Die dauerhafte Erstattungsfähigkeit neu zugelassener Arzneimittel soll nach Vorstellung der Union davon abhängig sein, ob Arzneimittelhersteller innerhalb eines Quartals nach Zulassung Vertragsverhandlungen beginnen oder sich an einer Kosten-Nutzen-Bewertung beteiligen und es innerhalb von einem Jahr zu einem vereinbarten Preis kommt. Handelt der Arzneimittelhersteller nicht innerhalb dieser Frist, so soll der G-BA über die weitere Erstattungsfähigkeit und den erstattungsfähigen Preis für das Arzneimittel entscheiden.

Stärkung der Festbeträge Apotheker sollen nach dem Unions-Konzept keine Austauschpflicht mehr haben, soweit es sich um Arzneimittel handelt, die einer Festbetragsregelung unterliegen.

Foto: Sket

Kurzfristige Maßnahmen

Als kurzfristig wirksame Einsparbeiträge nennt das Papier ein bis zum 31. Dezember 2013 befristetes Preismoratorium für Arzneimittel (Preisbezugspunkt
1. Januar 2010 oder eher früher). Zudem wird vorgeschlagen, mittels eines internationalen Preismonitorings die Preise aller patentgeschützten Arzneimittel auf dem deutschen Markt mit denen auf bedeutenden Referenzmärkten zu vergleichen. Soweit sie in Deutschland mehr als 20 Prozent nach oben abweichen, sollen sie angepasst werden. Da die vorgeschlagenen Maßnahmen zur strukturellen Neuordnung des Arzneimittelbereichs frühestens in zwei bis drei Jahren ihre tatsächliche Wirkung voll entfalten könnten, soll ab 2011 überdies der Herstellerrabatt auf Originalpräparate bzw. patentgeschützte Arzneimittel um zehn Prozentpunkte (von 6% auf 16%) erhöht werden. Dies entspreche einem jährlichen Einsparvolumen von 1,1 Mrd. Euro. Einsparungen aufseiten des pharmazeutischen Großhandels, wie sie das Bundesgesundheitsministerium ins Spiel gebracht hat, sieht das Papier nicht vor.
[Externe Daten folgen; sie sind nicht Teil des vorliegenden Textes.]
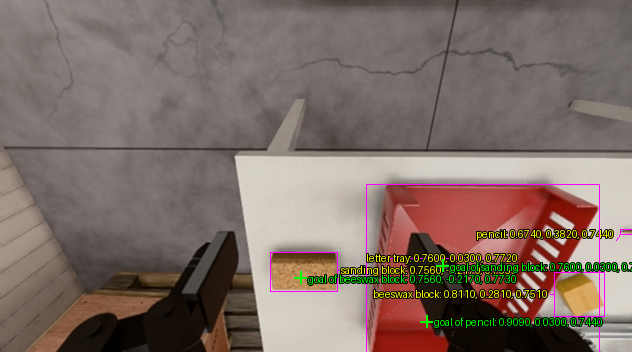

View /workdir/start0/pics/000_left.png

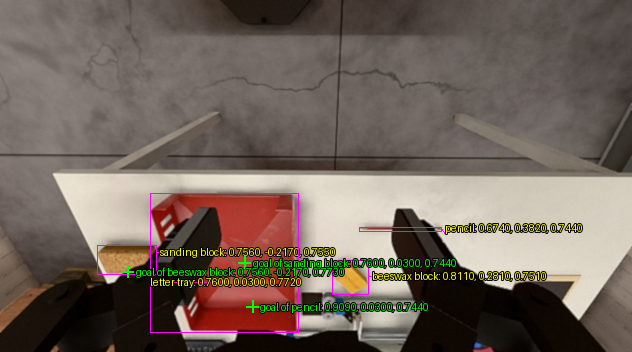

Rösler will vor Ostern Eckpunkte vorstellen

Singhammer zufolge will die Union diese Woche zusammen mit der FDP über das Konzept beraten. "Unser Ziel ist es, so rasch wie möglich zu Eckpunkten zu kommen", so der Unions-Fraktionsvize. Auch Spahn zeigte sich zuversichtlich. "Unsere Vorschläge sind eine gute Basis für die Gespräche mit dem Koalitionspartner." Zwar gebe es an einigen Stellen unterschiedliche Ansätze. Dies werde sich jedoch ausräumen lassen. Das Bundesgesundheitsministerium kündigte indessen an, Minister Philipp Rösler werde noch vor Ostern seine Eckpunkte für Reformen im Arzneimittelsektor vorstellen. Es wird sich zeigen, ob er dabei die Vorschläge des Koalitionspartners berücksichtigen wird.